Les dangers du métier.

 Son père était pêcheur lui aussi, comme tous les hommes de sa famille depuis que le fleuve est l’océan s’épousaient ici. Un jour il était parti et n’était pas revenu. Un mois d’octobre, en plein cœur de la saison des pluies. Dans ces moments là, les pêcheurs savent que les eaux sont tempêtueuses, violentes et traîtresses : les repères se brouillent, les distances sont mensongères, les courants capricieux. Dans les contes pour enfants, le fleuve femelle s’emplit d’une eau étrangère telle une femme enceinte et l’océan mâle ne peut l’accueillir avec sérénité, alors il se met en colère, il enrage, il déborde et les baïnes sont furieuses. Même les plus jeunes savent que la période n’est pas propice à la baignade, qu’il vaut mieux se tenir loin des époux querelleur. La plupart des piroguiers abandonnent leur activité en pleine mer pour revenir à l’agriculture ou à une pêche moins risquée dans le fleuve. La saison des pluies correspond aux récoltes tous les bras valides sont sollicités.

Le passé du narrateur.

 Le passé remonta dans une houle si violente que j’en fus submergé. La vérité, c’est que ma mère était alcoolique et prostituée. Je l’aimais plus que tout au monde, pourtant je l’avais quitté sans un regard en arrière. Toutes ces années, je ne l’avais pas contactée, j’ignorais même si elle était vivante ou morte.

La fin de la pêche artisanale.

Les chalutiers ratissaient littéralement des bancs de poissons et de crustacés. Un seul d’entre eux produisait dans des proportions auxquelles une dizaine de piroguiers aguerris ne pouvaient prétendre (…).
 Lorsque les premiers dérèglements apparurent les pêcheurs firent preuve de bonne volonté, ils travaillèrent davantage. Mais leurs conditions continuèrent de se dégrader jusqu’à ce qu’ils ne puissent plus rembourser leurs dettes. C’est alors que la coopérative leur fit une dernière proposition : ils devaient travailler gracieusement à bord des chalutiers jusqu’au solde de leurs créances ensuite seulement ils recommenceraient à percevoir un salaire complet.

Les bourses.

 Et j’inventai le reste : mes parents morts tous les deux dans un accident de voiture, le rejet du reste de la famille, puis la chance de bénéficier d’une bourse d’étude grâce à mes résultats scolaires. Le tout se tenait tant que je n’avais pas à faire à des Camerounais.
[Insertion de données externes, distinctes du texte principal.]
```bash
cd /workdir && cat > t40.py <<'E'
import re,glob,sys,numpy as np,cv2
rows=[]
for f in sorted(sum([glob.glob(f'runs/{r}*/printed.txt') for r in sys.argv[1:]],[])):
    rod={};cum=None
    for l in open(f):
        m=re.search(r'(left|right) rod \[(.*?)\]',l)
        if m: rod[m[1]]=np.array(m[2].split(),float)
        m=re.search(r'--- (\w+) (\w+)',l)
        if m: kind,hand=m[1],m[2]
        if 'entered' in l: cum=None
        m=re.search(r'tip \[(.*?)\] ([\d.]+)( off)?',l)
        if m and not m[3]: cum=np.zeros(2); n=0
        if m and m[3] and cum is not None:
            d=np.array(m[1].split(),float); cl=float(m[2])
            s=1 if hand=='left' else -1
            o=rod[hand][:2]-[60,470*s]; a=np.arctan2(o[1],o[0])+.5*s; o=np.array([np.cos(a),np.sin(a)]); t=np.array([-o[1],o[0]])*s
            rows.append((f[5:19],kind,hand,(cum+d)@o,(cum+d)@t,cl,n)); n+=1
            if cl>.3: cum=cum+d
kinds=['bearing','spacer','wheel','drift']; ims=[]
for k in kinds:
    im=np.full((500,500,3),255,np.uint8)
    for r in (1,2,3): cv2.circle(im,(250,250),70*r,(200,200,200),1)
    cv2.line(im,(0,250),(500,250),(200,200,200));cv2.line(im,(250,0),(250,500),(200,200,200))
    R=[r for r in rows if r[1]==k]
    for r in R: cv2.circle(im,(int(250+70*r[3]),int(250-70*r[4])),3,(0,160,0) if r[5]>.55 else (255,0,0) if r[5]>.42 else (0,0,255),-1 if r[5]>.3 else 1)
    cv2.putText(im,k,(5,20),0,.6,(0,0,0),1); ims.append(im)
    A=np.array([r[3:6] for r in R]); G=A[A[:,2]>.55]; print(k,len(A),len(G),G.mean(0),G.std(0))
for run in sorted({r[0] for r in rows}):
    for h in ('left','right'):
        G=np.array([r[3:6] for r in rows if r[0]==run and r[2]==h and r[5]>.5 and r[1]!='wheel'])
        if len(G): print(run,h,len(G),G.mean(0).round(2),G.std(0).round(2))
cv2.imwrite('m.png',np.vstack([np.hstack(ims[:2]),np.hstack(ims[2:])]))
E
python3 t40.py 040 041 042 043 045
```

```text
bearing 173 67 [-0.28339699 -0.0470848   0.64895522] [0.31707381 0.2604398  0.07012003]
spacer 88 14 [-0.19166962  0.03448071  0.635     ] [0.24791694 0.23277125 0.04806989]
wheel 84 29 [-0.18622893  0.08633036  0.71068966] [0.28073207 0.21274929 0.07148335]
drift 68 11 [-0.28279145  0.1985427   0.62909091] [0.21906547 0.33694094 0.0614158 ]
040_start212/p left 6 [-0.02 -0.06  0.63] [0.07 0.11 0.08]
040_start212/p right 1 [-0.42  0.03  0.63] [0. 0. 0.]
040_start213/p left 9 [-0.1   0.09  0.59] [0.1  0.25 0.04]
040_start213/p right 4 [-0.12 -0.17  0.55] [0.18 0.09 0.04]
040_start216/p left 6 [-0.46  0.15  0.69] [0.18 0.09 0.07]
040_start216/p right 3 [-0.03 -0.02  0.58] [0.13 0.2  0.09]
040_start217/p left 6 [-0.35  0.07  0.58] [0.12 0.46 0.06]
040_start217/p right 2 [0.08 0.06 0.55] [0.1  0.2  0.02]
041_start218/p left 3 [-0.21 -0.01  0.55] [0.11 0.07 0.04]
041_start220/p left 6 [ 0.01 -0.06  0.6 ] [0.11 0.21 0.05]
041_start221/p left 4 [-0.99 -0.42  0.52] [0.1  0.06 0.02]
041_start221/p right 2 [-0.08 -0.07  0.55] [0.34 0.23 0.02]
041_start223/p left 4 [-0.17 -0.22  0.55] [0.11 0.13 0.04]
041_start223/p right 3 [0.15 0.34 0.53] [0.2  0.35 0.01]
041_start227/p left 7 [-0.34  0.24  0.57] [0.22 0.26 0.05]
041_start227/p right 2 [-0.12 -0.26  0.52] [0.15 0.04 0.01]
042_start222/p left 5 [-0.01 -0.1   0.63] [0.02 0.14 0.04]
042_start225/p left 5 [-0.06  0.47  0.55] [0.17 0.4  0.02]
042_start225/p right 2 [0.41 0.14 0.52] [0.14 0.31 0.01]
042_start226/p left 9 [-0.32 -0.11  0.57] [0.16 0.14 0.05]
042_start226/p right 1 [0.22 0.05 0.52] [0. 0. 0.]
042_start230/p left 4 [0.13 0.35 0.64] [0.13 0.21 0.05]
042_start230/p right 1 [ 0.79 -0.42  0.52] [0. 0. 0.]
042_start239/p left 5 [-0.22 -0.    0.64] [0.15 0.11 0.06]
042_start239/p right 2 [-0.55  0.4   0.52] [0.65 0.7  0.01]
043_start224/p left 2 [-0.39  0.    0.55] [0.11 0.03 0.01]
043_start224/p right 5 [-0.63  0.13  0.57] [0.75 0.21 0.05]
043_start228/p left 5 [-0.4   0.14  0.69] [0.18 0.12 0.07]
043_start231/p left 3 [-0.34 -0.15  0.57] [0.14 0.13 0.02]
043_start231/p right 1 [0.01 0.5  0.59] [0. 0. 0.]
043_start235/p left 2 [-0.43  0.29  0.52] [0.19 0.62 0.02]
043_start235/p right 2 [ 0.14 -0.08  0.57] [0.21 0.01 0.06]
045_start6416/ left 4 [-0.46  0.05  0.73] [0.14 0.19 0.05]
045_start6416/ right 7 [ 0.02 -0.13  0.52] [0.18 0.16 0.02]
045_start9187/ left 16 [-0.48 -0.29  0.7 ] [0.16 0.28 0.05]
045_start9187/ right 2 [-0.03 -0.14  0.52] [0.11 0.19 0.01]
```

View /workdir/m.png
Eux savaient que le gouvernement n’attribuait plus de bourses, celles qui existaient étaient offertes par des organismes internationaux ou directement par des universités occidentales, et les élèves pauvres n’y avaient pas accès, elles disparaissaient dans les réseaux de gosses de riche.

La fuite dans l’exil.

 Je n’ai pas craqué tout de suite, ça m’a pris plusieurs mois. Il m’aura fallu tomber sur l’enquête du journaliste à propos du clochard retrouver mort par les éboueurs, non loin de l’avenue des Champs-Élysées. Des années d’évitement, de faux-semblants, de manques et de doutes ont soudain déferlés. Toutes les années, tous les instants, un à un sans répit, sans pitié. Personne ne devrait partir de chez lui comme Sunday et moi. Couper tous les ponts, larguer les amarres et ne plus pouvoir revenir en arrière. Nous ne devrions pas avoir à avancer sans repères, sans protection, nous délester de tout ce que nous avons été, s’arracher à soi en espérant germer dans une nouvelle terre. Ceux qui ont ce privilège voyage l’esprit léger. Ils partent de leur plein gré sachant qu’ils peuvent revenir quand bon leur semble. Nos périples à nous ne prévoient aucun retour nous ne sommes pas des voyageurs mais des exilés. L’exil est un bannissement et une mutilation, il y a là quelque chose de profondément inhumain. Quel que soit le danger que l’on fuit et le soulagement de s’en éloigner, chacun mérite de garder quelque part en lui l’espoir d’un retour. Et puis ici aussi dans cet éden étincelant, des enfants meurent d’être délaissés, mal-aimés, maltraités. Les terres lointaines ne tiennent pas leurs promesses. 

L’intégration.

Je suis comme beaucoup d’immigrés, à chaque dégradation, délit, crime, chaque fois qu’un fait divers s’étale à la une des journaux, ma première pensée ne va pas à la victime, mais à la personne incriminée. Je pense d’emblée : « Pourvu que ce ne soit pas un Noir. » Il n’y a pas de singularité possible, nous sommes une communauté pour le pire. Les meilleurs d’entre nous, ceux qui se distinguent positivement, sont français, les pires sont ramenés à leur statut d’étrangers. Rien n’est acquis, le premier imbécile venu peut vous dire : « Rentrez chez vous », comme on vous foutrait à la porte. 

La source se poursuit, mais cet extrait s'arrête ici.